Consequently, it was held that the three bovine sports, as practiced after the Amendments, have acquired a different character in terms of performance and regulation and therefore do not constitute colourable legislation.

The Court held in Para 40:

“40. …

(i) The Tamil Nadu Amendment Act is not a piece of colourable legislation. It relates, in pith and substance, to Entry 17 of List III of Seventh Schedule to the Constitution of India. It minimises cruelty to animals in the concerned sports and once the Amendment Act, along with their Rules and Notification are implemented, the aforesaid sports would not come within the mischief sought to be remedied by Sections 3, 11(1) (a) and (m) of the 1960 Act.”
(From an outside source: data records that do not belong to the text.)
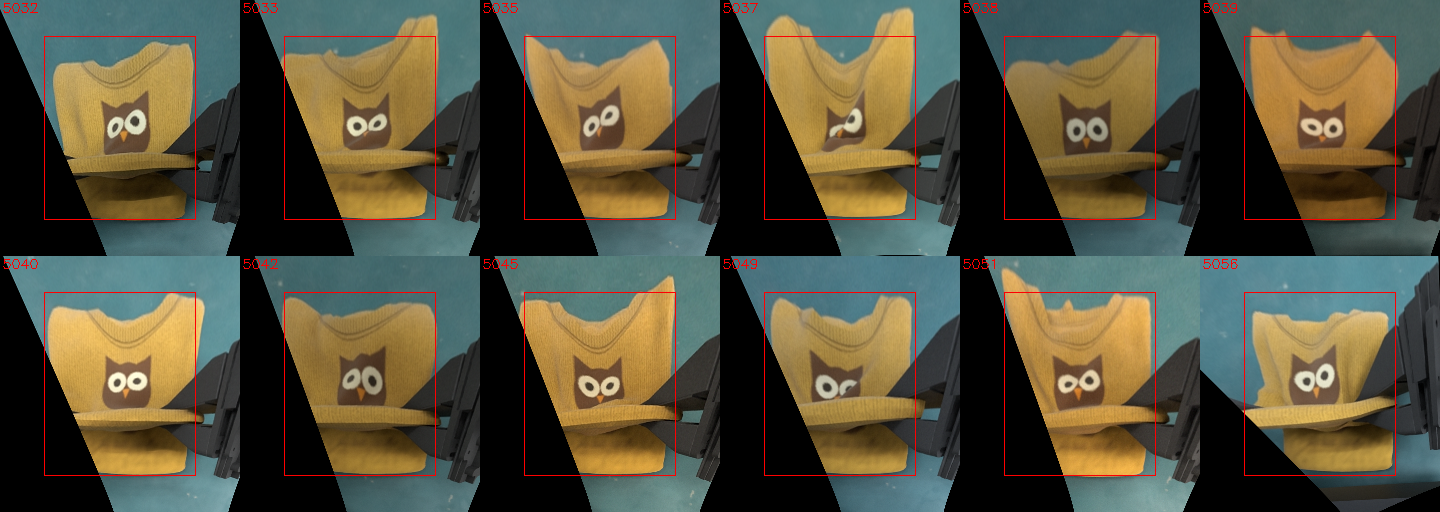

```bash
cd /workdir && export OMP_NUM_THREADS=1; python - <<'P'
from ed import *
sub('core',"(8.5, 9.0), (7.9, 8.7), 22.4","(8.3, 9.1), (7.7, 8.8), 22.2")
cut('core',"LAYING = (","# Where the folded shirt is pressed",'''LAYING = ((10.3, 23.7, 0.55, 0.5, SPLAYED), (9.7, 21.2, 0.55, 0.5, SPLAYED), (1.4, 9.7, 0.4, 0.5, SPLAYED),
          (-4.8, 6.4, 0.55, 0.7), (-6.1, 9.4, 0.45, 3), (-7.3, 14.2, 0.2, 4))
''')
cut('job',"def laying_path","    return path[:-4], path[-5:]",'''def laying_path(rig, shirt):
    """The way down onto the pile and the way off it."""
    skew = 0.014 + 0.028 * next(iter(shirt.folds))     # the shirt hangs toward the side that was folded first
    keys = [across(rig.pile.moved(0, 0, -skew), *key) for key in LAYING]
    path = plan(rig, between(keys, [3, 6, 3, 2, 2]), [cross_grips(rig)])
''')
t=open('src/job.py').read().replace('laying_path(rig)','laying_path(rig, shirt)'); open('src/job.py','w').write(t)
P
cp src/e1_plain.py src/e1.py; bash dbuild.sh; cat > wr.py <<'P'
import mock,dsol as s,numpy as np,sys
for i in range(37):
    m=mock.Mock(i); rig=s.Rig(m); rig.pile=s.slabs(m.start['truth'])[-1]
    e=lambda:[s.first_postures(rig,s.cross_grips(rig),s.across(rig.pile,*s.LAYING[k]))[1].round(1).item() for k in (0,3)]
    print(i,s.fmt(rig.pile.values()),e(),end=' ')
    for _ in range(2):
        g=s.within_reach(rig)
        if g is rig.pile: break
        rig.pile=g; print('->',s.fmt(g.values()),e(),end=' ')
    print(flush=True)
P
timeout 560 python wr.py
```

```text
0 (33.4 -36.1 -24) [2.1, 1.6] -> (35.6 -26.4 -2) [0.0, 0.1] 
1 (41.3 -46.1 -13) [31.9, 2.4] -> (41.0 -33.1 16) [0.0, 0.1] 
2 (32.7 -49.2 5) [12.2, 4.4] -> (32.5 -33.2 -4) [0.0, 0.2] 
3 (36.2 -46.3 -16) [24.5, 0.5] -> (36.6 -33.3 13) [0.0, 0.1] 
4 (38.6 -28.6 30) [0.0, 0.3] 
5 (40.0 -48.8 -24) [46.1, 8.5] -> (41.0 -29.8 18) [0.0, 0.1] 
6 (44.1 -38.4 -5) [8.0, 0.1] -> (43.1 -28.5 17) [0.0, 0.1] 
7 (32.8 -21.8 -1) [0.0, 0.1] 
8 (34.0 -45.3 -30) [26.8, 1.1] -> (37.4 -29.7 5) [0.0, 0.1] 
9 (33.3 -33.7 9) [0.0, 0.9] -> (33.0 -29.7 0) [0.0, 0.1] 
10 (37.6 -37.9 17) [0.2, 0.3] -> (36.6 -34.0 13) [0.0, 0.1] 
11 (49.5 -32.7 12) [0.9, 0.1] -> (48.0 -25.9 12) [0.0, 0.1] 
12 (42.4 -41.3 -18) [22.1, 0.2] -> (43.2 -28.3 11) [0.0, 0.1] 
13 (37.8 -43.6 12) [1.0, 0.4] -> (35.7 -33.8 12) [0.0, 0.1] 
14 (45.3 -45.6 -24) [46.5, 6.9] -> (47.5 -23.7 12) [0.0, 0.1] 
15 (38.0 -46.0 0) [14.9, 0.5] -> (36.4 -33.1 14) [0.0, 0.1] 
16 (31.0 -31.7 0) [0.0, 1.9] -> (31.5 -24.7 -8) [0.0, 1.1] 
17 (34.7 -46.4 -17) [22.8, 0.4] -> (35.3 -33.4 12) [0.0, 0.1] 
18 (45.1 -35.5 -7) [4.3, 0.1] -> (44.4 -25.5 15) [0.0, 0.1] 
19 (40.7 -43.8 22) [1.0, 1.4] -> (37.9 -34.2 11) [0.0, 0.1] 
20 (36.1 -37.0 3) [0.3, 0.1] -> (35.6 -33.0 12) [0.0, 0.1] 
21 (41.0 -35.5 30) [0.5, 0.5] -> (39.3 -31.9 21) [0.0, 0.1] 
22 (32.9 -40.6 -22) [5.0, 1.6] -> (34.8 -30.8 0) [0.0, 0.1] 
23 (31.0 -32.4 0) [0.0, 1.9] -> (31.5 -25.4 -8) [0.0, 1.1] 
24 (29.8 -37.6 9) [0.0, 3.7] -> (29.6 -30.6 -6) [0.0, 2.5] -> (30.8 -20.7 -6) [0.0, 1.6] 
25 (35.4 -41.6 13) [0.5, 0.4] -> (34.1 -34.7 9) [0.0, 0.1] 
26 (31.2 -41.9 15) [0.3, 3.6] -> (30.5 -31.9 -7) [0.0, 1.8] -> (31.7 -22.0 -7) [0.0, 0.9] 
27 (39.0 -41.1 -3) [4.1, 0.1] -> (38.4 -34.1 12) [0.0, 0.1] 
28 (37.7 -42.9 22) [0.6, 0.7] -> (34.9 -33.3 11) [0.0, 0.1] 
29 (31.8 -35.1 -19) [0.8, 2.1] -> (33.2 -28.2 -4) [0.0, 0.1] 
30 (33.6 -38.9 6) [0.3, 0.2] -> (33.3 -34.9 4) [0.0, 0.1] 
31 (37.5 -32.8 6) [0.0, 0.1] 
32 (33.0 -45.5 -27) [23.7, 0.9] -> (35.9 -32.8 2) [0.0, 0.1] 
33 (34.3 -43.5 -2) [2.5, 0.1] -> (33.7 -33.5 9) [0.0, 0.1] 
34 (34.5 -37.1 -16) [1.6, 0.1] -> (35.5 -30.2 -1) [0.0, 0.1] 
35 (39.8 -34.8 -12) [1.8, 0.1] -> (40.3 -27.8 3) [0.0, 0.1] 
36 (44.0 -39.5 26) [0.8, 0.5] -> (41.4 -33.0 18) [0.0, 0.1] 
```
3. Can “Jallikattu” be protected as a cultural practice of Tamil Nadu?

Yes

Jallikattu has been practiced in Tamil Nadu for several centuries. However, determining whether it constitutes an integral part of Tamil culture requires an in-depth religious, cultural, and social analysis, which lies beyond the scope of judicial authority. This analysis was undertaken by the Tamil Nadu Legislature, which recognized Jallikattu as a vital aspect of Tamil cultural heritage. Consequently, the judiciary upheld this legislative view, and held Jallikattu to be an integral part of Tamil cultural tradition.

In this regard, the Court overturned the ruling in the A. Nagaraja case (supra), which had concluded that Jallikattu was not a part of Tamil Nadu’s cultural heritage. The Court held that the Division Bench in A. Nagaraja (supra) lacked sufficient material to justify its conclusion. The Division Bench had found the cultural approach unsubstantiated and, referring to the pain and suffering inflicted on the bulls during Jallikattu, deemed the practice violative of Sections 3 and 11(1)(a) and (m) of the Prevention of Cruelty to Animals Act, 1960.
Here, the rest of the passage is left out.